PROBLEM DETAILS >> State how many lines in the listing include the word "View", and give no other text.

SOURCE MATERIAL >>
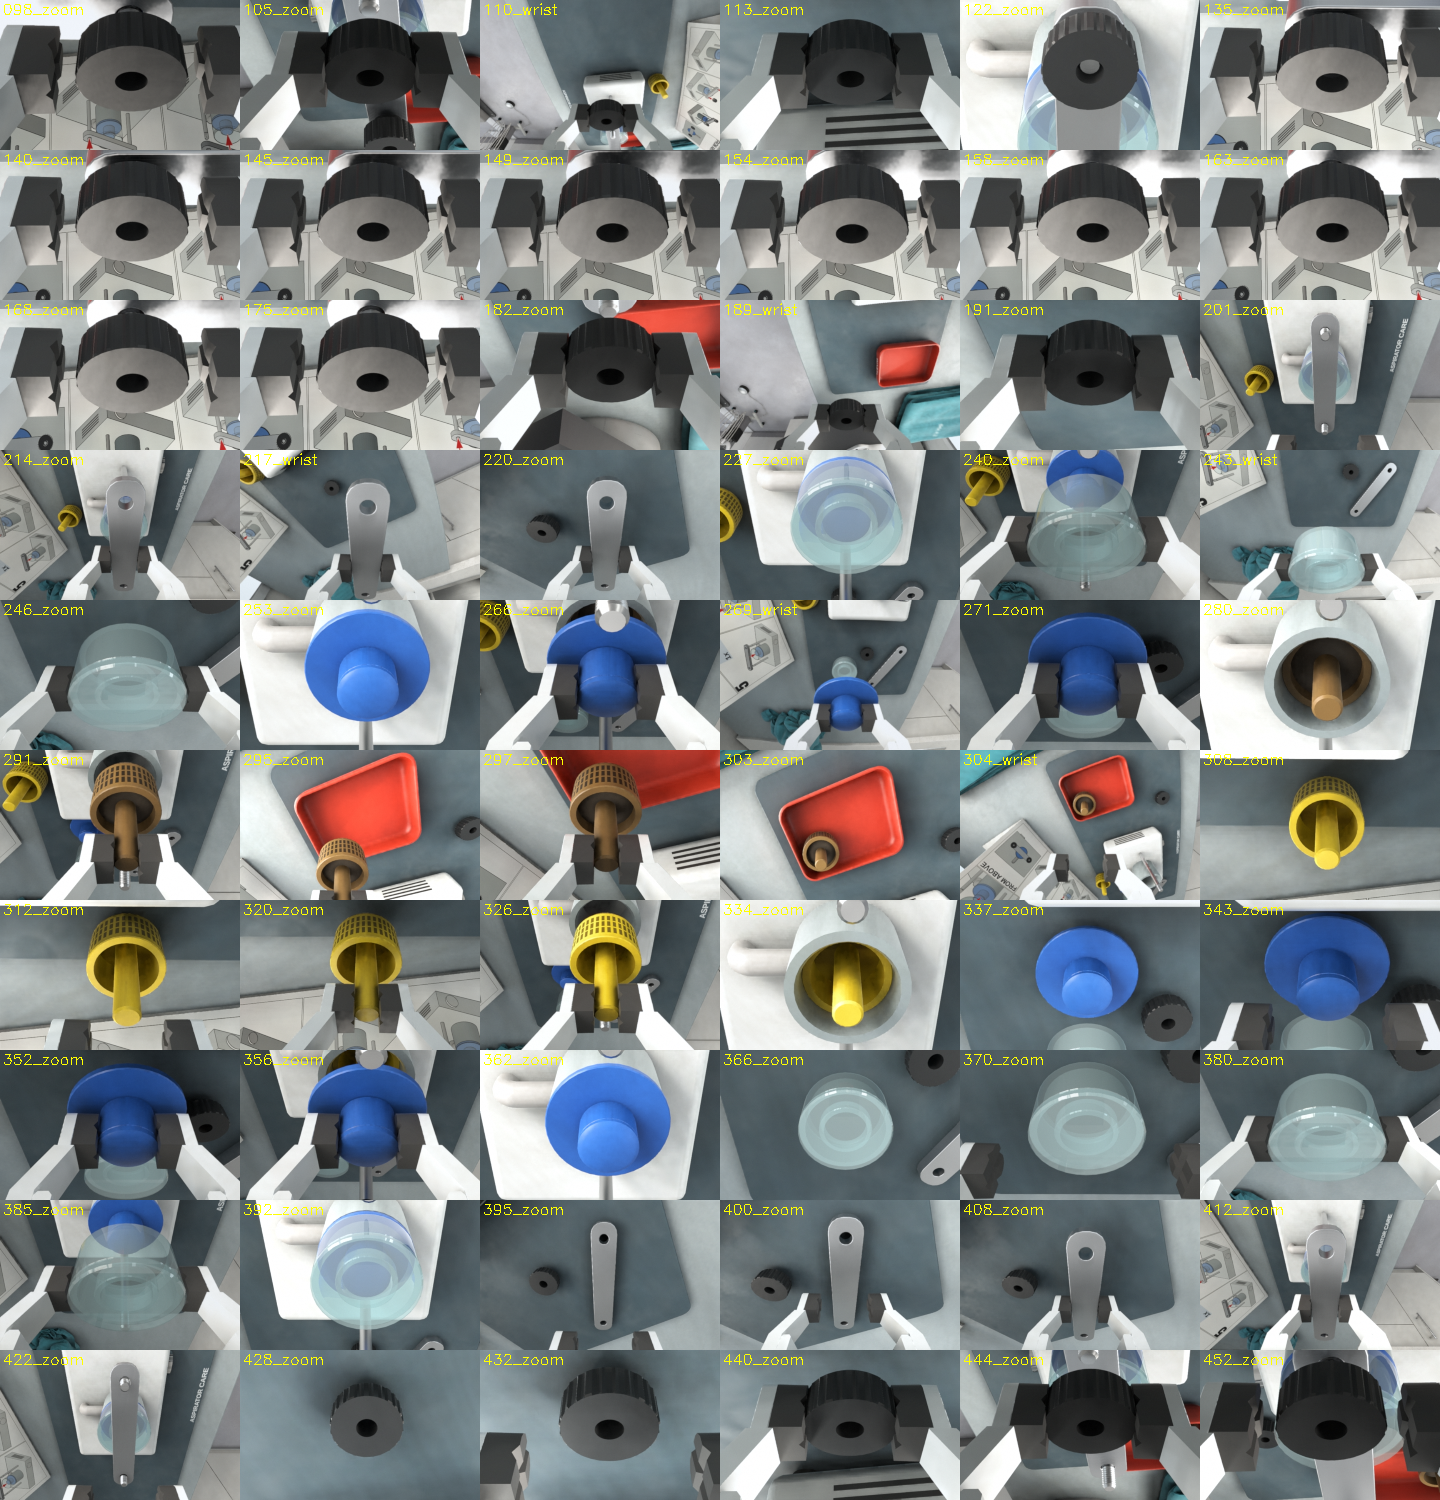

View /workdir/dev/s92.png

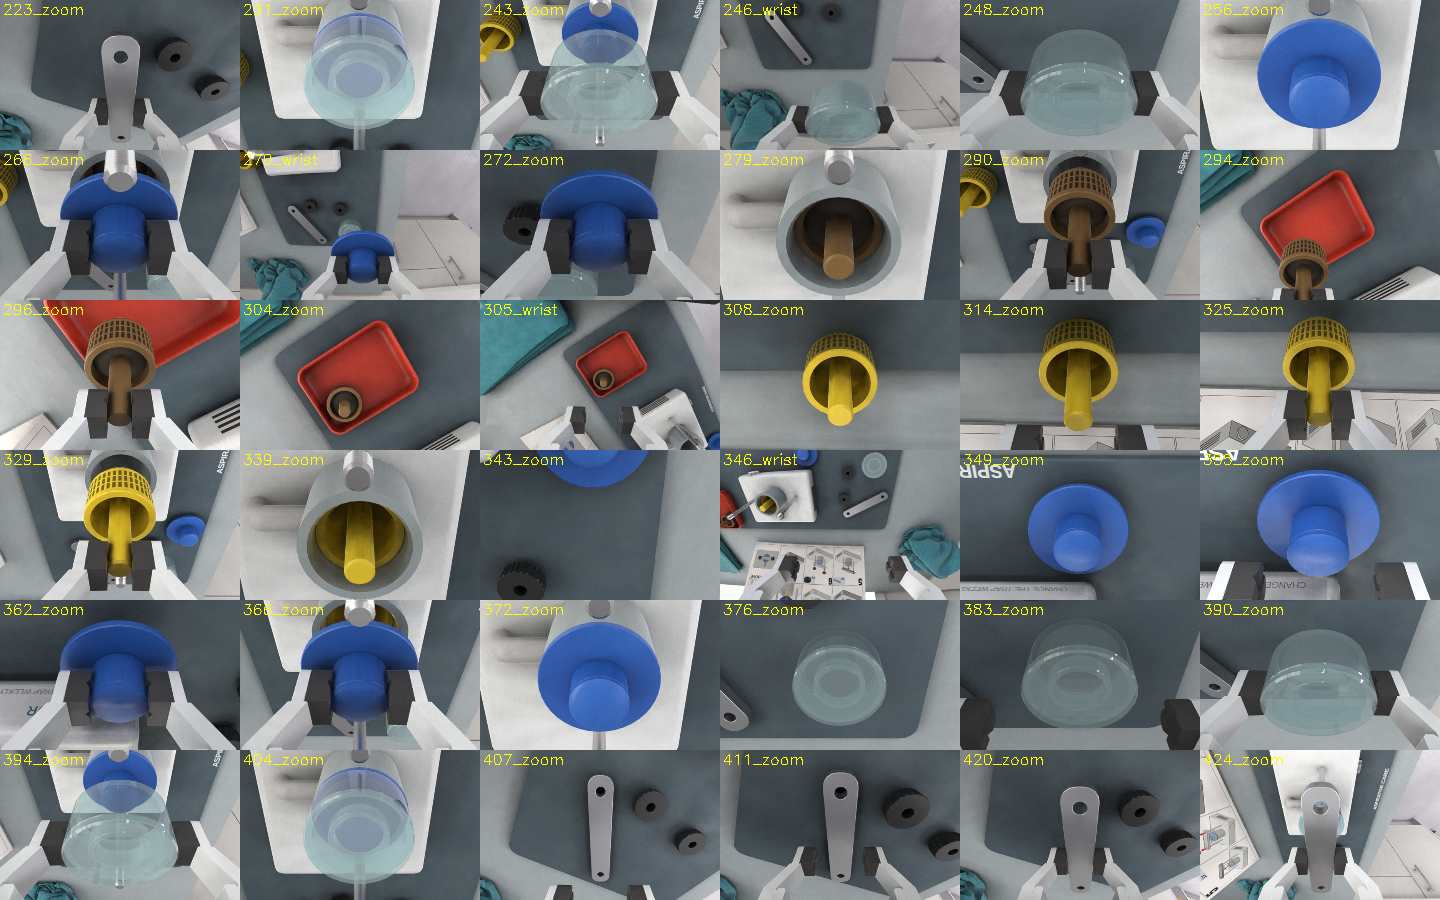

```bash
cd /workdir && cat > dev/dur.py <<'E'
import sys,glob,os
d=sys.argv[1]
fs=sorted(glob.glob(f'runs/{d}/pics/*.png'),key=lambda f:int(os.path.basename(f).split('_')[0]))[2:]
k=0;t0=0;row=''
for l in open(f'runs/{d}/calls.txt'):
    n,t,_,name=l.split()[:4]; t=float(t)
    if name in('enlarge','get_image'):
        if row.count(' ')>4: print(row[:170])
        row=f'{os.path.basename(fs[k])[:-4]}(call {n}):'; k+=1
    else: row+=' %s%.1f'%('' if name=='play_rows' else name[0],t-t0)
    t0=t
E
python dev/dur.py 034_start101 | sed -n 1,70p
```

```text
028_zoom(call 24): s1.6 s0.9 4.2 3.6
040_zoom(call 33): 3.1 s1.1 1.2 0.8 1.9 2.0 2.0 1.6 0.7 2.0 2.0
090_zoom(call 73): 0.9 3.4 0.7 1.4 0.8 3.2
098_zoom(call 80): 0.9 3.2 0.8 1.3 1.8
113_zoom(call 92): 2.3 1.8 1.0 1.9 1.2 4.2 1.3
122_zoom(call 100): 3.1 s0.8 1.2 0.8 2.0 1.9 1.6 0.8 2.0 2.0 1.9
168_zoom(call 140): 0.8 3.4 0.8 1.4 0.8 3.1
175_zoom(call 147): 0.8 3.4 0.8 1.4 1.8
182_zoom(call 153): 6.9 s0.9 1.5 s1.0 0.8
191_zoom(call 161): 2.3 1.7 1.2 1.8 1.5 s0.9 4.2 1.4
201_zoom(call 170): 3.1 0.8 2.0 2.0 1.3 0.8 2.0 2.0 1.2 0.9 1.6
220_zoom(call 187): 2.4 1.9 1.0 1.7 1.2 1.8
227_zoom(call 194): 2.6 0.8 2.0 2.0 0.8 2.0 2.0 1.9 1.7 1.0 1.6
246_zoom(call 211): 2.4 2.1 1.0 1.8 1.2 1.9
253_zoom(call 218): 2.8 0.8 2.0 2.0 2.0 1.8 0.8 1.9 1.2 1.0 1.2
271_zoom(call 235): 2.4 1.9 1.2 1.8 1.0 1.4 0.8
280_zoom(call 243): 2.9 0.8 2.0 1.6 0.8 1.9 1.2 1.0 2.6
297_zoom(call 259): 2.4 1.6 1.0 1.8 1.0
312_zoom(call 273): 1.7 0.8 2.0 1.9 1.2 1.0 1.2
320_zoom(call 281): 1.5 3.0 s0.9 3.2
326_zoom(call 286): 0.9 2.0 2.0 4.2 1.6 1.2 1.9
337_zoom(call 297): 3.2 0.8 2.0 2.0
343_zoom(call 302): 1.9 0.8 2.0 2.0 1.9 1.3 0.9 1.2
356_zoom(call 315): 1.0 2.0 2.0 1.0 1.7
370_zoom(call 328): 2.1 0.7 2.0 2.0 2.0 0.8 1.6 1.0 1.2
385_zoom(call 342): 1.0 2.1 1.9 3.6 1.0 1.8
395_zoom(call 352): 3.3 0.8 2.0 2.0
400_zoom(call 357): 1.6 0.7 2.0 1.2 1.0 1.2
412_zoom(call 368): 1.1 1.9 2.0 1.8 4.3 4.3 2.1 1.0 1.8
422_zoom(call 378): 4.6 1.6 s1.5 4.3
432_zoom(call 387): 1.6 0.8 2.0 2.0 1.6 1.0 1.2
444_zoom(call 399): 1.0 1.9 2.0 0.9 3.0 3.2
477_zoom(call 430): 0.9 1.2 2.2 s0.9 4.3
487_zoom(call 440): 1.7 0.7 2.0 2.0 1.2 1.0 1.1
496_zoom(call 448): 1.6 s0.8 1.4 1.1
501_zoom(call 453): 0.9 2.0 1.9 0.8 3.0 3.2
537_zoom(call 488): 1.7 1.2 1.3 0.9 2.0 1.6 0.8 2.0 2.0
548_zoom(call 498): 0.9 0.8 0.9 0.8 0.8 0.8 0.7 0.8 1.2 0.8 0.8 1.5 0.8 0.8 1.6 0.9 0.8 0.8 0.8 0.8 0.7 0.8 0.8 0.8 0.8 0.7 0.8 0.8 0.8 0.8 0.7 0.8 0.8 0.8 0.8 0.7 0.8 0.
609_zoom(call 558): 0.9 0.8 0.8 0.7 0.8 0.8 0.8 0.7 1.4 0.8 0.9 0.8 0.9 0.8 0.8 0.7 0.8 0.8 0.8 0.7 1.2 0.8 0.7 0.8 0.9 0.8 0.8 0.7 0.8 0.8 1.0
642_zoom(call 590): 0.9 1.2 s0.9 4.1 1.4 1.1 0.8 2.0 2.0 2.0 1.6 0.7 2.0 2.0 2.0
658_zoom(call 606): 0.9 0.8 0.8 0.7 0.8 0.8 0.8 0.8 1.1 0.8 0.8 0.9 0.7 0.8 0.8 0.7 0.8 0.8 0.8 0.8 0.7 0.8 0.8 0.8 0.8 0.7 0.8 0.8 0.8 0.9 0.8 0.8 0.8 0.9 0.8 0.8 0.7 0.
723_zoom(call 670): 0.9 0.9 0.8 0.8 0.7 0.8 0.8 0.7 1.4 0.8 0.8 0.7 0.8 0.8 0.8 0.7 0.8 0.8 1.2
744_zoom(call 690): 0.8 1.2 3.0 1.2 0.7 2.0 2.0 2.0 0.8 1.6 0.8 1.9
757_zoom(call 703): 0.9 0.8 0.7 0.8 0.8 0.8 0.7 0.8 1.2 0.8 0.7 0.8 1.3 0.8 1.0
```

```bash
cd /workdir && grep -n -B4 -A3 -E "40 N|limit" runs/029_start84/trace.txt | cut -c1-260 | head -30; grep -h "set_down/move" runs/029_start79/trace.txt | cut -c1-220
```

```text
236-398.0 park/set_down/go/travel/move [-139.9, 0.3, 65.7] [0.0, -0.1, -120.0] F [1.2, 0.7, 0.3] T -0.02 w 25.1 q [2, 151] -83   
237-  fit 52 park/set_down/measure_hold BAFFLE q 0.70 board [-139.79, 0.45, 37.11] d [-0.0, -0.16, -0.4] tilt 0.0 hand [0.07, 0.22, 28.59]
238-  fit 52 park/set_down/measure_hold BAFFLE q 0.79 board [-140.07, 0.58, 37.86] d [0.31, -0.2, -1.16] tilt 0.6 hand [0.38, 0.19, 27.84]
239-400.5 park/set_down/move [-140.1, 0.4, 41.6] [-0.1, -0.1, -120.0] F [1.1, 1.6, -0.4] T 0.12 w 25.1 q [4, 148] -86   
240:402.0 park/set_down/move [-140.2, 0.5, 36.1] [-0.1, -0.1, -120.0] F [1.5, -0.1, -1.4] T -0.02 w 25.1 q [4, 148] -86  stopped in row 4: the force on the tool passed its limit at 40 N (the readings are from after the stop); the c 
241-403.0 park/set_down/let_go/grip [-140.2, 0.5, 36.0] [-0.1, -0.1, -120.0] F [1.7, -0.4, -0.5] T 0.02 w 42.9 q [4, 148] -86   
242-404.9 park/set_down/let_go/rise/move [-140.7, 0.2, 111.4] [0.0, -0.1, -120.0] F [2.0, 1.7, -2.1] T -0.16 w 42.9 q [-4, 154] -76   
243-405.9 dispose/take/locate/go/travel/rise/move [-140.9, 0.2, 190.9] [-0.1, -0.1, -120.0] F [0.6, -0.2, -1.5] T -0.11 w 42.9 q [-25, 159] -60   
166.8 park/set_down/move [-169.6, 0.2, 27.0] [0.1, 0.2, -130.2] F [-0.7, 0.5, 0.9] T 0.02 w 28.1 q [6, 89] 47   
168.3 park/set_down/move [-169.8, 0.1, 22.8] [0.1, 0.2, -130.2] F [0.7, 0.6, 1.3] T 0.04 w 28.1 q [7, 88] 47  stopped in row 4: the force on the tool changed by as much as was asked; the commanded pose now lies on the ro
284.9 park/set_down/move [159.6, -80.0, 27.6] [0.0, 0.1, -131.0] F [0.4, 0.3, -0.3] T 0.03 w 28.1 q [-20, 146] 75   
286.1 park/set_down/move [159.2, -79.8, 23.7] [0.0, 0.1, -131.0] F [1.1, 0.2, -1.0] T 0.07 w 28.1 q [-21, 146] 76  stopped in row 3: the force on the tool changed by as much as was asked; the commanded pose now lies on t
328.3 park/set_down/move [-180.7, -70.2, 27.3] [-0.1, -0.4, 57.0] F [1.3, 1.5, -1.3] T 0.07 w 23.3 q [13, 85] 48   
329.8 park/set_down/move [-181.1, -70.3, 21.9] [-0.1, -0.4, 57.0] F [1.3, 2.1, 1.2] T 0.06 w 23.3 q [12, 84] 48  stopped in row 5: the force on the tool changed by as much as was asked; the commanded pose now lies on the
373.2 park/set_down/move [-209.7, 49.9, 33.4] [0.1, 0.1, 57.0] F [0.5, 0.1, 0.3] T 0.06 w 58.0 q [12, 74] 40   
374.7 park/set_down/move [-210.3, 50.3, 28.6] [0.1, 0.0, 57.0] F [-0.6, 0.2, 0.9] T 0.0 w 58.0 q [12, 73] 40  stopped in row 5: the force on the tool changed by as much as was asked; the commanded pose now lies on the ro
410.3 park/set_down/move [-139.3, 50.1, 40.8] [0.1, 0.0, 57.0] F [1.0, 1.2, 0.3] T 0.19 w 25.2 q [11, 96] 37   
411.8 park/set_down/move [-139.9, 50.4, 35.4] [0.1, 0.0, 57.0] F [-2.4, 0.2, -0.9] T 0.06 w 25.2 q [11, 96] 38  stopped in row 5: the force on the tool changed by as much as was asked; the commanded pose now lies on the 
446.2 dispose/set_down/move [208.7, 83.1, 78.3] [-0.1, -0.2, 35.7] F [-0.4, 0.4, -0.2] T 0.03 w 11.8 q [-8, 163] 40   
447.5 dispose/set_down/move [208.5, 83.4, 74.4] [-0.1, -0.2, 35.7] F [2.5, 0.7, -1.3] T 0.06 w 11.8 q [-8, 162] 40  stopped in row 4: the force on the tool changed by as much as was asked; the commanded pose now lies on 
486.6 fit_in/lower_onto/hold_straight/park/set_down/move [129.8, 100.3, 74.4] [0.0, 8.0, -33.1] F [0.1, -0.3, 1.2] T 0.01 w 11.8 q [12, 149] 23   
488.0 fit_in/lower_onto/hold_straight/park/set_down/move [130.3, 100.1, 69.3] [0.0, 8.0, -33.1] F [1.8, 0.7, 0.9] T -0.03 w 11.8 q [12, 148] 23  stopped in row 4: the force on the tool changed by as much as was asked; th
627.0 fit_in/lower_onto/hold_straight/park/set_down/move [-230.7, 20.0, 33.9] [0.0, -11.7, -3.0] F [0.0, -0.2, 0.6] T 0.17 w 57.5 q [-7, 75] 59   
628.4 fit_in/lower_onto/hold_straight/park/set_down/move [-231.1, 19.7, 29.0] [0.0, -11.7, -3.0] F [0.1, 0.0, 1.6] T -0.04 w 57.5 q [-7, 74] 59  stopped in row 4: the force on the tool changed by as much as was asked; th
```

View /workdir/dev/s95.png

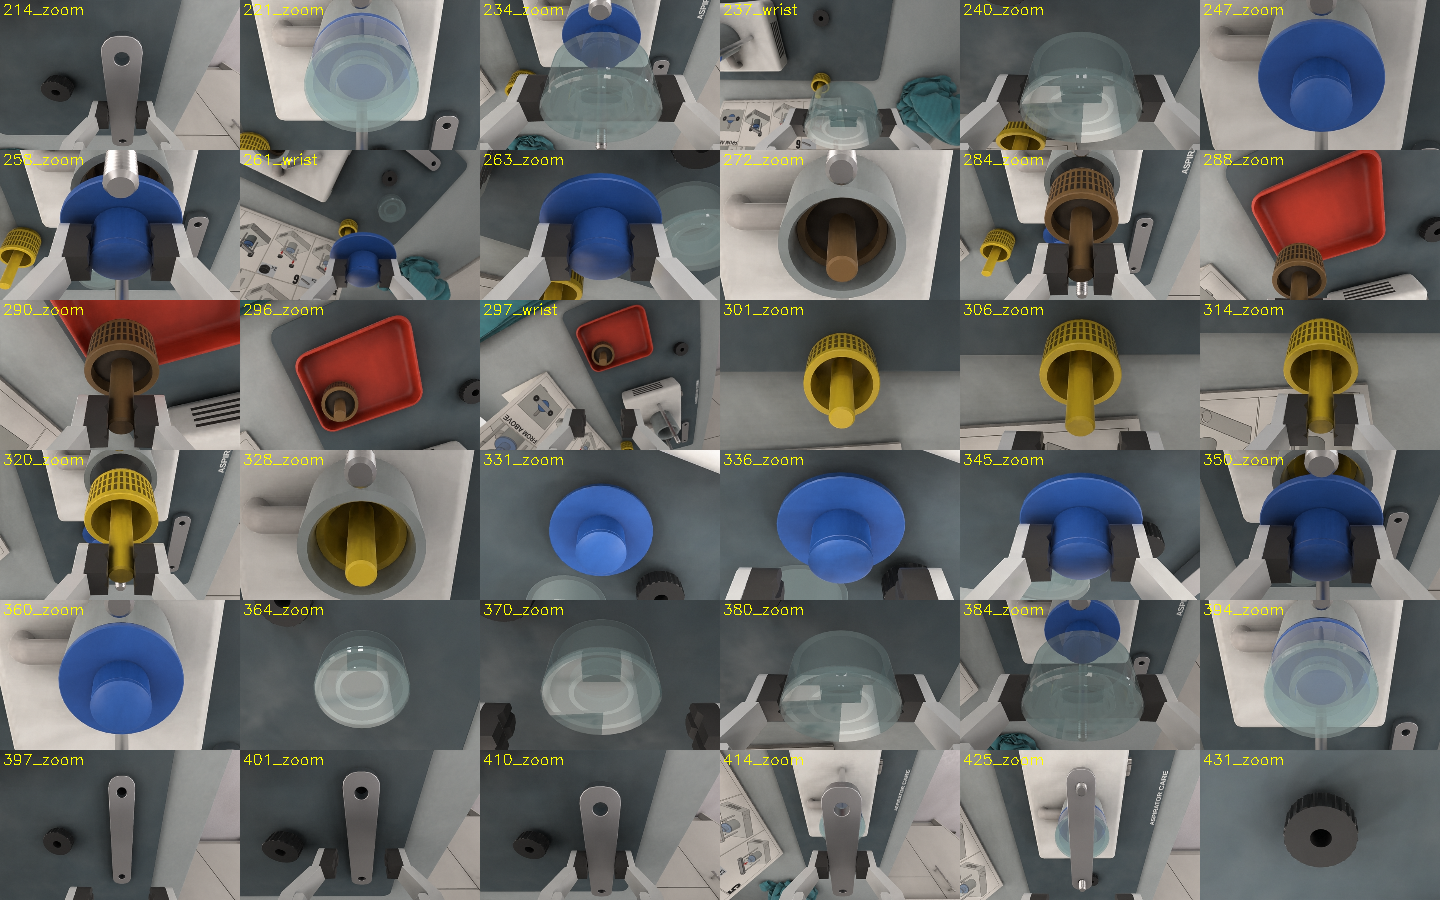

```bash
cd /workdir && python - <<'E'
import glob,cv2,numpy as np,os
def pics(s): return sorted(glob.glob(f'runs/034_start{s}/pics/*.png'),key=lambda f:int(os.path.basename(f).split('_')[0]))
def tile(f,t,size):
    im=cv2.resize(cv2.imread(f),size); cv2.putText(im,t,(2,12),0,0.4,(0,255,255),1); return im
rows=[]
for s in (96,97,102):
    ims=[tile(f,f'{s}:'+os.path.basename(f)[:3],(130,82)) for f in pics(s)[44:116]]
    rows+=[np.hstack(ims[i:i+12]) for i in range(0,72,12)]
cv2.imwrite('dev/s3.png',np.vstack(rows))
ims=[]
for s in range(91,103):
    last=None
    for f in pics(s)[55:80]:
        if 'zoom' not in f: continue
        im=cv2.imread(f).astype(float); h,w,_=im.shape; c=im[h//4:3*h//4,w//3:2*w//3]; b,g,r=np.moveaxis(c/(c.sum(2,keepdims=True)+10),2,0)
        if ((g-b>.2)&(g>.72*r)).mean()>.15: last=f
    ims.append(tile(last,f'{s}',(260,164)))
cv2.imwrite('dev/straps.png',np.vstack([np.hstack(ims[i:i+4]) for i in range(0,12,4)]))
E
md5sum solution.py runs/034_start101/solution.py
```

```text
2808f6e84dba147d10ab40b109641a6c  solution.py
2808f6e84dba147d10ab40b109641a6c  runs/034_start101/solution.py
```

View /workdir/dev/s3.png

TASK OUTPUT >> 3